(Bloomberg) -- Altice USA is evaluating options for its debt load with the help of Moelis & Co., according to people with knowledge of the matter, who asked not to be identified discussing the private arrangement.

The US unit of billionaire Patrick Drahi’s telecommunications company has a debt pile totaling some $25 billion on a consolidated basis, company filings show. It isn’t facing any significant near-term maturities.

Altice USA and Moelis declined to comment. 

The telecom company’s shares fell as much as 10.5% on Friday after Bloomberg reported Moelis’ involvement. 

The company on Thursday reported a loss per share of 5 cents, missing analyst estimates. Chief Executive Officer Dennis Mathew in a call with investors said the company is considering how to best deal with its debt load, but didn’t provide details.   

“We are looking at all options to address our debt maturity profile and maintain a capital structure that best supports our long-term strategic objectives,” Mathew said.
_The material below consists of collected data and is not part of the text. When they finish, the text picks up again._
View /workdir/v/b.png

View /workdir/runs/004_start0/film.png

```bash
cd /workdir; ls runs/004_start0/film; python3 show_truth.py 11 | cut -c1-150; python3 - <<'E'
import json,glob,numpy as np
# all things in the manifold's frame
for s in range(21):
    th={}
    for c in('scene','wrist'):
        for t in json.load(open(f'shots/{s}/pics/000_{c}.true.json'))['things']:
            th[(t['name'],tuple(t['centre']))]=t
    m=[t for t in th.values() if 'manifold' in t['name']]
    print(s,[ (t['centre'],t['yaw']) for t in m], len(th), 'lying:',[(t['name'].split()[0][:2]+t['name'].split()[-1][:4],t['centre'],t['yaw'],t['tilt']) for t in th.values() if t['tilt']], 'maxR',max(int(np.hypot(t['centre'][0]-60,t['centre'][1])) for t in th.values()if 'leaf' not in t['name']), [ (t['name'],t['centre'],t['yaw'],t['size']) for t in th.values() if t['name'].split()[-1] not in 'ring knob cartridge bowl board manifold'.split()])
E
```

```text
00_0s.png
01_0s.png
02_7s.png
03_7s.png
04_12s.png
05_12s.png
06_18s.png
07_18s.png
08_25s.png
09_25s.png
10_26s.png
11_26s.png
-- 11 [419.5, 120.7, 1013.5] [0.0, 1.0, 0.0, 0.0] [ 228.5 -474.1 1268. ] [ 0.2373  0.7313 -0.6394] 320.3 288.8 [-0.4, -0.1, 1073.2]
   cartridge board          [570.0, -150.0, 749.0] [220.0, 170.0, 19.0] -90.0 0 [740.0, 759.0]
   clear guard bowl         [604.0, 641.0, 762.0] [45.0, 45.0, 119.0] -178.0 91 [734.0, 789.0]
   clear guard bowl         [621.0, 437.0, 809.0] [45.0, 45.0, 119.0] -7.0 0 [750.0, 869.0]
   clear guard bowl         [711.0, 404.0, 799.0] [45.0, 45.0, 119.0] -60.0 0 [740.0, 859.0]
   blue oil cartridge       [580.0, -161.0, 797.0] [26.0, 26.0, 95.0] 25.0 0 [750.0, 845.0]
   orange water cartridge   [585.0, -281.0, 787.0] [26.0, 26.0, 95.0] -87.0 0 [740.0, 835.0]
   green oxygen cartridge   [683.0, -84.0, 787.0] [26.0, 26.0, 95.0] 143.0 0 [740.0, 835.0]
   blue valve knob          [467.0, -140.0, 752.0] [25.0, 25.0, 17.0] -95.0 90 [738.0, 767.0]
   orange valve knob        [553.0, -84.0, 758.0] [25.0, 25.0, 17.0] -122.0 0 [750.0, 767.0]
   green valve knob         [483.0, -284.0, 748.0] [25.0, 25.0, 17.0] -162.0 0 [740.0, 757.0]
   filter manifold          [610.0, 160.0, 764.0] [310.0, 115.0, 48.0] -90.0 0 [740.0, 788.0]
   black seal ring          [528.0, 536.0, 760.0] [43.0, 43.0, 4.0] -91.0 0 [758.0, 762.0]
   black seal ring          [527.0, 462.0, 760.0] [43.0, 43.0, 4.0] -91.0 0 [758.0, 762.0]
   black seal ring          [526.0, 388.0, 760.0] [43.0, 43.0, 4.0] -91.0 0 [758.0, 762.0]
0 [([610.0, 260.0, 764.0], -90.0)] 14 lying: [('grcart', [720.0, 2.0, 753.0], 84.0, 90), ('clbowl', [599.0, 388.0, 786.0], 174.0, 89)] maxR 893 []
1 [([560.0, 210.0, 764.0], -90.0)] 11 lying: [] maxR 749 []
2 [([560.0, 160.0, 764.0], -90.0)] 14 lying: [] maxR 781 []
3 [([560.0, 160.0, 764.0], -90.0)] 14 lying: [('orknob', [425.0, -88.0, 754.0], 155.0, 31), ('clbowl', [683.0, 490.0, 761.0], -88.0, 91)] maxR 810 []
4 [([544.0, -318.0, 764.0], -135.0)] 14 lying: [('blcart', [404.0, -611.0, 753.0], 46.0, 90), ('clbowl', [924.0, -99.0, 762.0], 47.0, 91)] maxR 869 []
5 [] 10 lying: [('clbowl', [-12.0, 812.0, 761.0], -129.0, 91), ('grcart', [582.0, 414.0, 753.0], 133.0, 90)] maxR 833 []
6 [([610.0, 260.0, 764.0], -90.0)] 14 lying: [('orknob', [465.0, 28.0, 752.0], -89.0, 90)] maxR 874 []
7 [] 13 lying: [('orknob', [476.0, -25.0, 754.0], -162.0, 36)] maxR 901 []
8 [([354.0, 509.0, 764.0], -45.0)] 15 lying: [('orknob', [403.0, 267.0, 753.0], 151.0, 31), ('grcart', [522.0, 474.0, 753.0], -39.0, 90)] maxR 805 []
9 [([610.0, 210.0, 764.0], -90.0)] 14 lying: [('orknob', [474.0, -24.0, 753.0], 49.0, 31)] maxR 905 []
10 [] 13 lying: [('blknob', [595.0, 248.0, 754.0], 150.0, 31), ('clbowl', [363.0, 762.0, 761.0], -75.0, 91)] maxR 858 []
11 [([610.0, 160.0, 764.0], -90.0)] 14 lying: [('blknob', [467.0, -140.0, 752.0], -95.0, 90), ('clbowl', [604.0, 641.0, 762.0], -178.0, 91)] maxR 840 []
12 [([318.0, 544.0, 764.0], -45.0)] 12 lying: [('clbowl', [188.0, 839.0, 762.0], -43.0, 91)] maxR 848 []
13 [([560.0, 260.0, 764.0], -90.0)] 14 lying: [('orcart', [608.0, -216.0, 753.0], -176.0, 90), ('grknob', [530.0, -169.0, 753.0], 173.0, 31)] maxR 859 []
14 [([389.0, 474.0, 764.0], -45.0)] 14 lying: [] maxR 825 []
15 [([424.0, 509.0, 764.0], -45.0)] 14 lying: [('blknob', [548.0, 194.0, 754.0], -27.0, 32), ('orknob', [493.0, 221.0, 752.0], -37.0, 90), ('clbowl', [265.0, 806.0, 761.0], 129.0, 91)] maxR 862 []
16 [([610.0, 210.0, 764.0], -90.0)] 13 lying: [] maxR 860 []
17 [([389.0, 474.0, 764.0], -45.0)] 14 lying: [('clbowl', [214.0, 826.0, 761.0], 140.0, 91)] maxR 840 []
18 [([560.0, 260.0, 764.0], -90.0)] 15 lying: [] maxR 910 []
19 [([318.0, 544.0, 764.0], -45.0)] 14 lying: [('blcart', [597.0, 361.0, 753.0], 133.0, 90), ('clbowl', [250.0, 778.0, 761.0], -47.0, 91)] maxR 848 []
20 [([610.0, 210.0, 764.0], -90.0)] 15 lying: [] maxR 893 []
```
Read More: Billionaire Drahi’s ‘Bully-Boy’ Moves Leave Creditors Flummoxed

Altice USA is reviewing its options as higher interest rates and weak earnings have weighed on the $60 billion debt pile of Drahi’s entire Altice telecom and media empire. Altice USA is one of the three silos of Drahi’s telecom and media business — the others being Altice France, which controls French mobile operator SFR and Altice Media, and Altice International.

Exacerbating Drahi’s debt woes is a looming corruption case against executives tied to Altice that began in Portugal and has rippled across his operations globally. Altice cut ties with its US head of procurement Yossi Benchetrit in the fallout. Alexandre Fonseca, chairman of Altice USA, also left the company, along with about ten other employees.

--With assistance from Benoit Berthelot and Todd Shields.

(Adds share move in paragraph four.)

©2024 Bloomberg L.P.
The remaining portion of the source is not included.